This past Monday evening my partner, Martina, and I were walking through the fields of my farm property picking hypericum, also known as St. John’s Wort. Each summer I make a medicinal oil from this beautiful yellow flower. It was a beautiful late August early evening in Vermont with a cool breeze and a bright blue sky and golden light.
On our walk, I noticed that the areas I had harvested the week prior were far more abundant with flowers than the areas had I left alone. It was clear that my intervention stimulated more flowers and a longer blooming cycle for the plants.
Then I made one of my usual strange leaps of logic and started thinking about our larger world, and the differences in perspective on our human relationship to nature, the Earth, and each other.
Some of us feel that resources are limitless, and humans can continue to use them because there is not a major risk of them running out. We may believe that the human species is so resourceful that we will come up with new technologies to ramp up productivity and yields.
Then some of us feel that humans are destroying our planet and will deplete all of our natural resources very soon. And so we must minimize our impact on the planet in order to avert catastrophe.
Of course, there are many other perspectives, and we each can find our own. The one I personally strive towards is also someplace in the middle.
What I call a farmer’s perspective is seeing humans as a part of, in partnership with, nature. A view of humans and the earth together creating a productive and abundant balance.
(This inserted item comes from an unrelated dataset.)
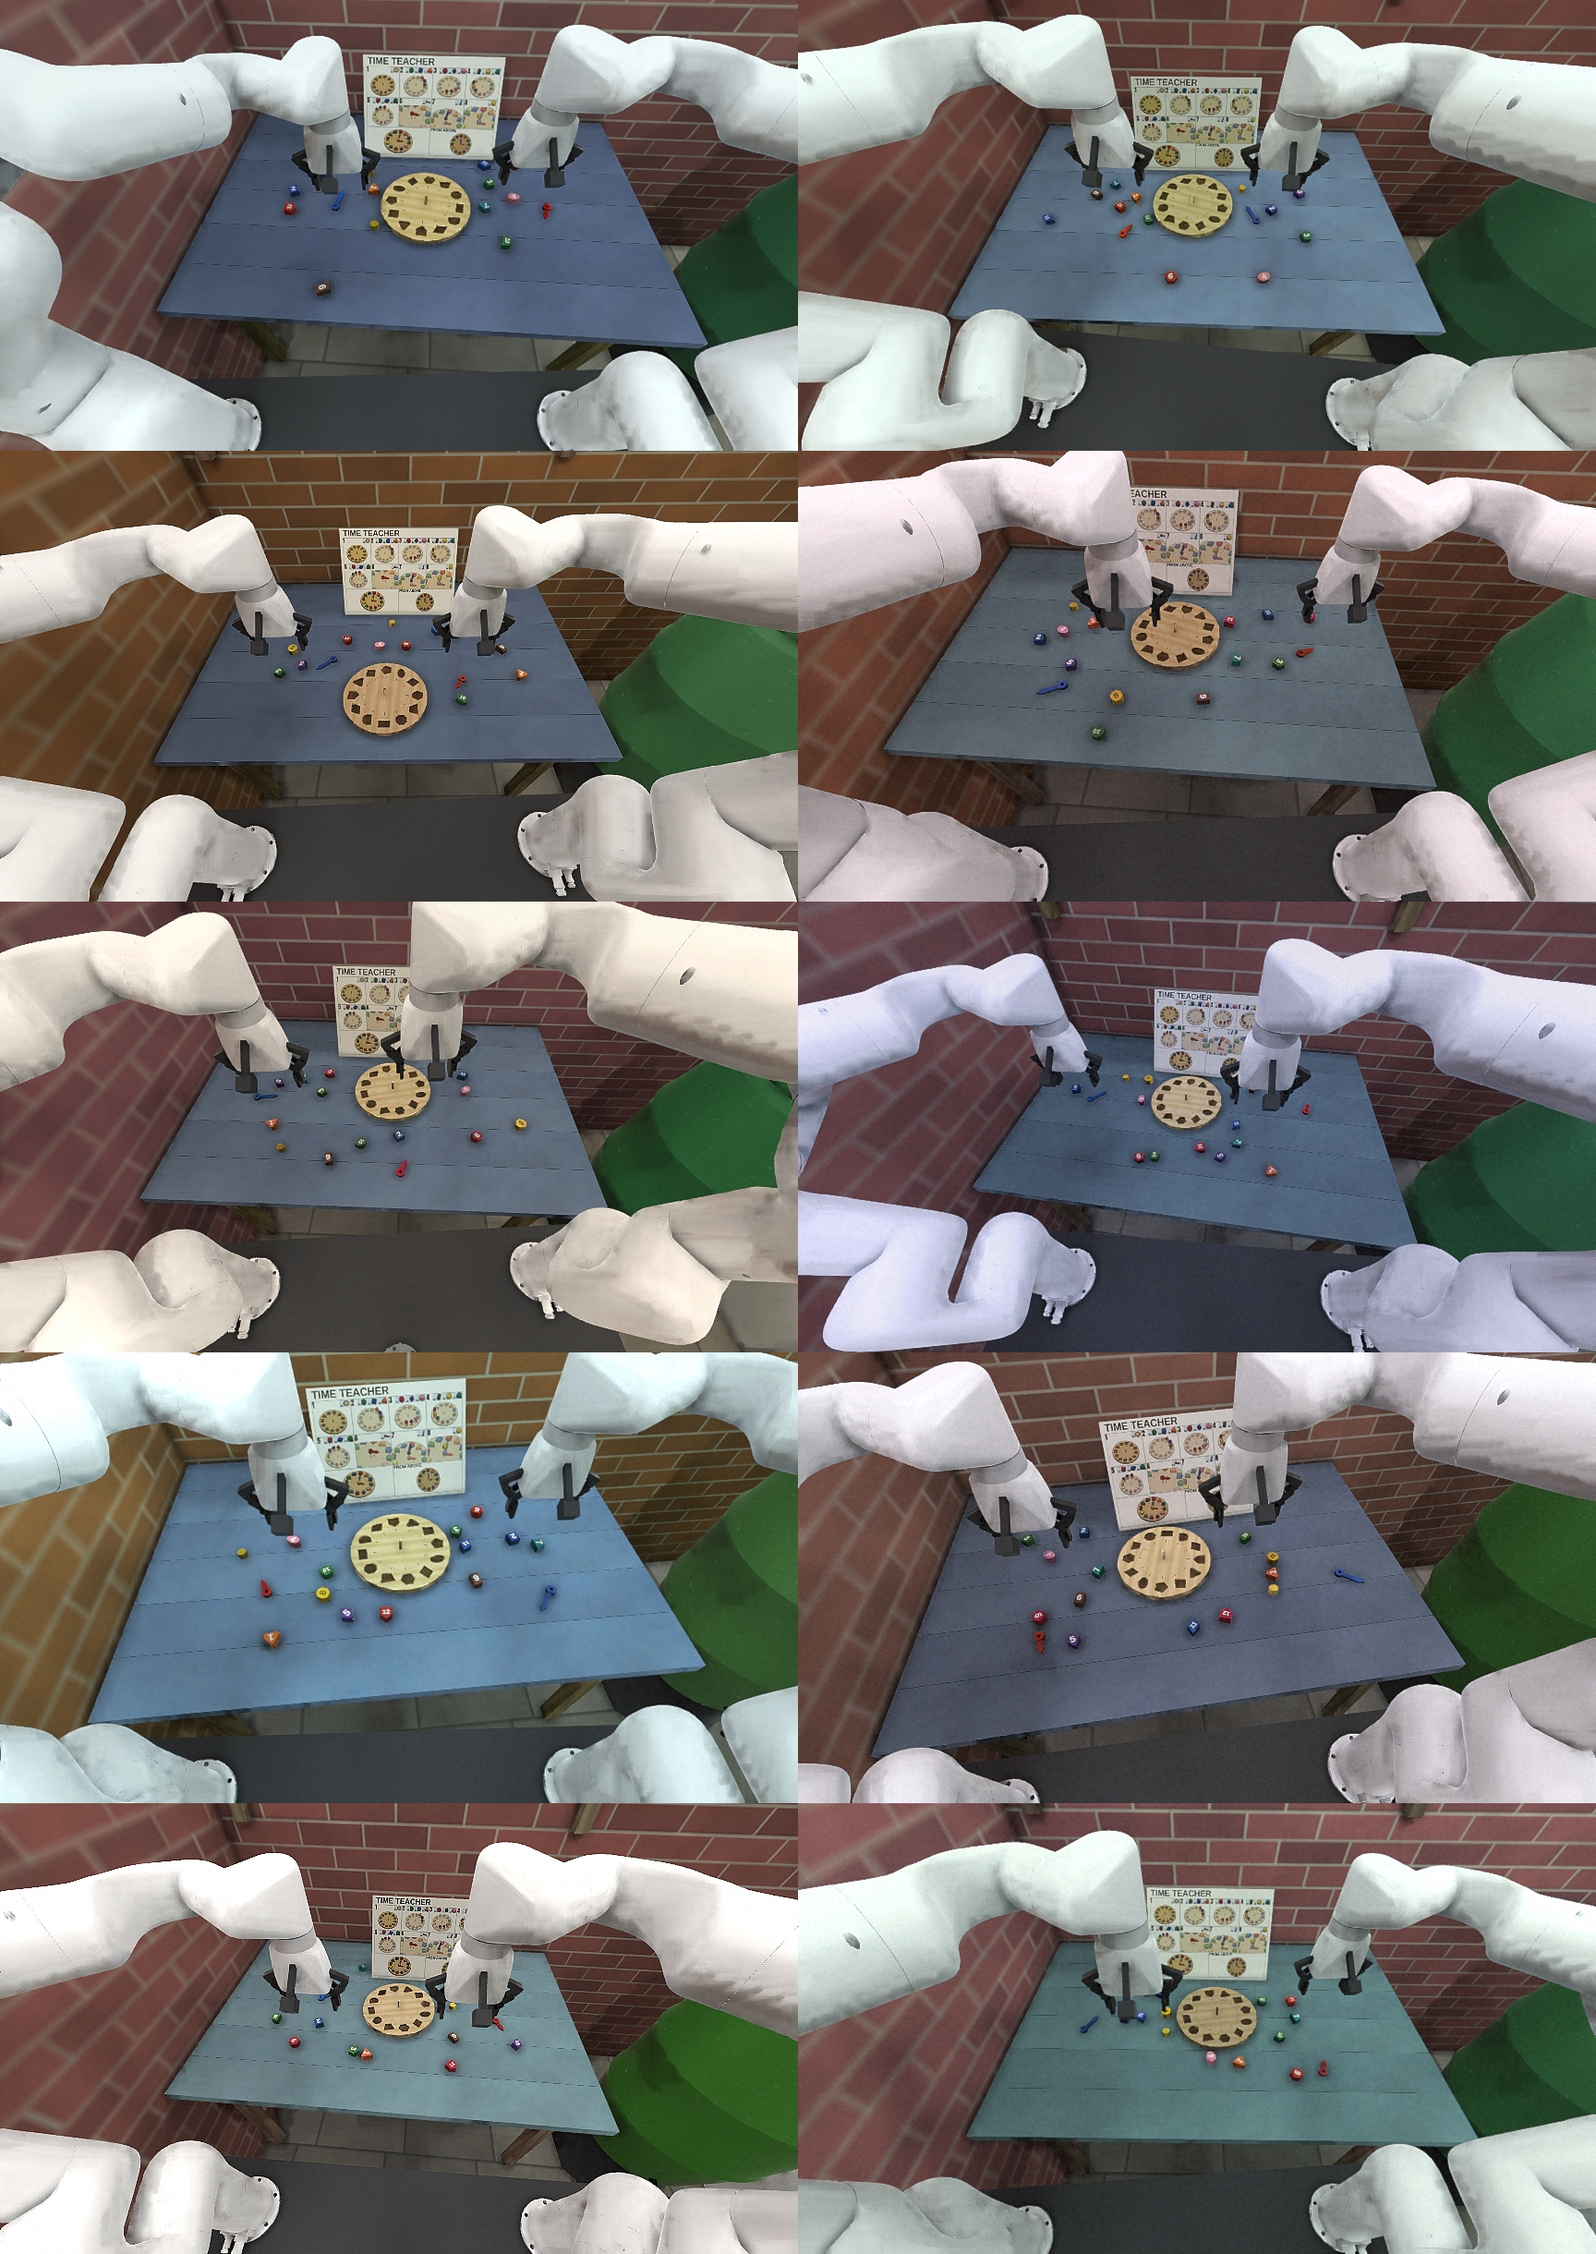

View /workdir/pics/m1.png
This view of the human as interconnected with and a key element of our complex natural systems is exactly where my brain got to this past Monday on my walk. If we are conscious of the subtle feedback nature gives us with an eye towards health, then humans and the Earth are healthier and more abundant. Not only can we have abundant hypericum and more food available, but we can also help heal our earth so that we leave a more fertile, productive, and beautiful world for our children.
I hope that I can live this way as a small part of the natural system, giving as much as I take (or more). I invite you to join me in this practice and hopefulness. Right now, it takes great courage, humility, and resolve (add in some imagination) to consider our actions as important for the future of the world. Our lives are busy and hectic and sometimes it is difficult to see how our choices impact the earth.
I’m glad that you are thoughtful about what you eat, where it comes from and how it is grown. Because that care and thought have a profound impact on this beautiful planet and our relationship to it.